According to https://www.anandtech.com/show/18975/intel-unveils-avx10-and-apx-isas-unifying-avx512-for-hybrid-architectures-#:~:text=This enables support for AVX,Xeon performance (P) cores.&text=Examining the core concept of,have full AVX-512 support. , this will be corrected with AVX10:

"The most significant and fundamental change introduced by AVX10 compared to the previous AVX-512 instruction set is the incorporation of previously disabled AVX-512 instruction sets in future examples of heterogeneous core designs, exemplified by processors like the Core i9-12900K and the current Core i9-13900K. Examining the core concept of AVX10 it signifies that consumer-based desktop chips will now have full AVX-512 support."

As expected, I couldn't find any info. about whether Downfall affects AVX10.

Further, while Intel's current consumer chips dodged this bullet, that's not the case for its Xeons, which do have AVX-512: https://wccftech.com/intel-cpus-witness-downfall-in-performance-after-downfall-vulnerability-mitigations-applied/#:~:text=Coming to the Intel Xeon,grasp over several Intel processors. :

"Moving on to the benchmarks, the Xeon Platinum 8380 was observed in various instances, with the old "390" and the new "3a5" microcodes. As predicted, the processor saw a performance decline in all scenarios. In OpenVKL, the performance drop was recorded at 6%, while in OSPRay 1.2, it reached 34%. AI workloads oversaw a vast drop, with applications such as Neural Magic DeepSparse 1.5, which was expected given that the HPC workloads were predicted to drop."

Plus there's AMD. It does implement AVX-512 even in its consumer chips, and is thus affected by Inception, which appears to be the AMD analog of Downfall: https://www.pcworld.com/article/2033369/amds-inception-bug-looks-serious-for-photo-editors-on-ryzen-pcs.html#:~:text=(Downfall can also be exploited,aren't vulnerable to Downfall. :

"So far, Ryzen gaming doesn’t seem to be affected, with a statistically insignificant 1 percent difference using 3DMark’s “Wild Life” benchmark. Compression using 7Zip demonstrated a 5 percent drop in performance. The time to compile a Linux kernel took 8 percent longer after the microcode was applied....Like Downfall, though, users who work with photography and image-editing apps have reason to be concerned.

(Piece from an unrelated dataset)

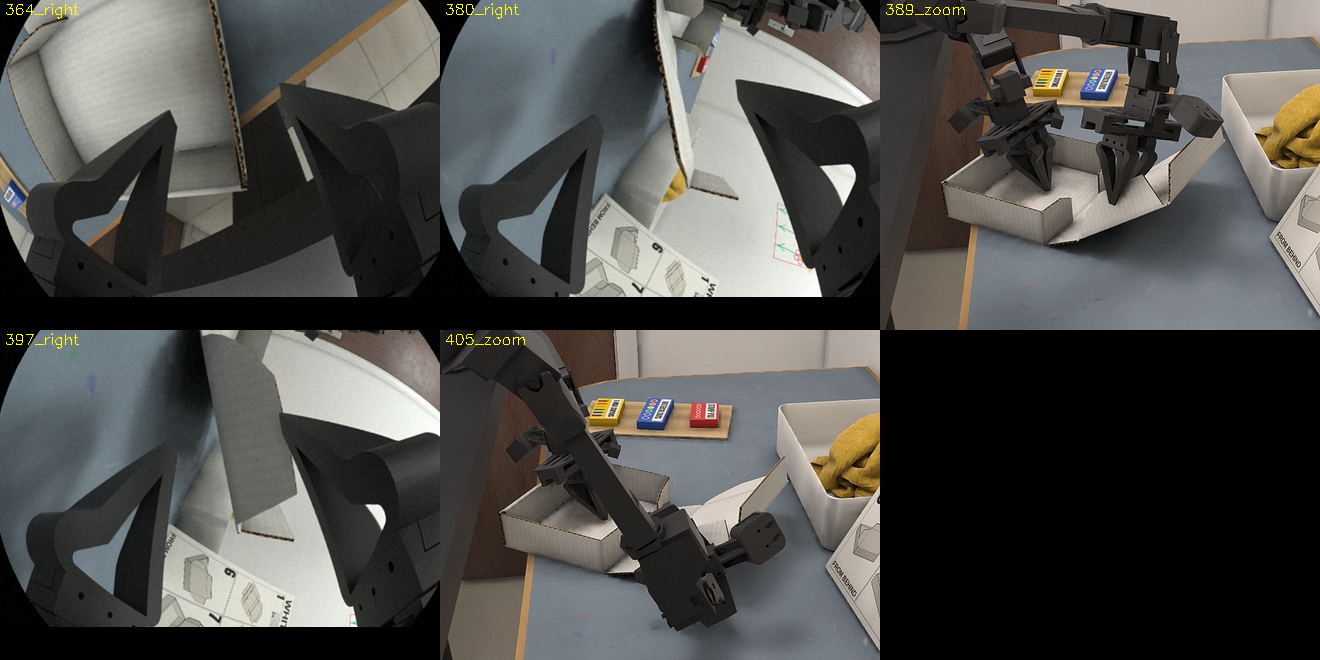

Though Phoronix’s tests only found a 4 percent decrease using the Darktable RAW photography software, GIMP performance was strongly affected. GIMP, a Photoshop competitor, saw performance plunge by 28 percent using GIMP’s rotate tool. Phoronix noticed a similar 24 percent drop when using the unsharp-mask command as well, and the time to resize an image took 18 percent longer when the microcode patch was applied."

See https://www.phoronix.com/review/intel-downfall-benchmarks for more benchmark details.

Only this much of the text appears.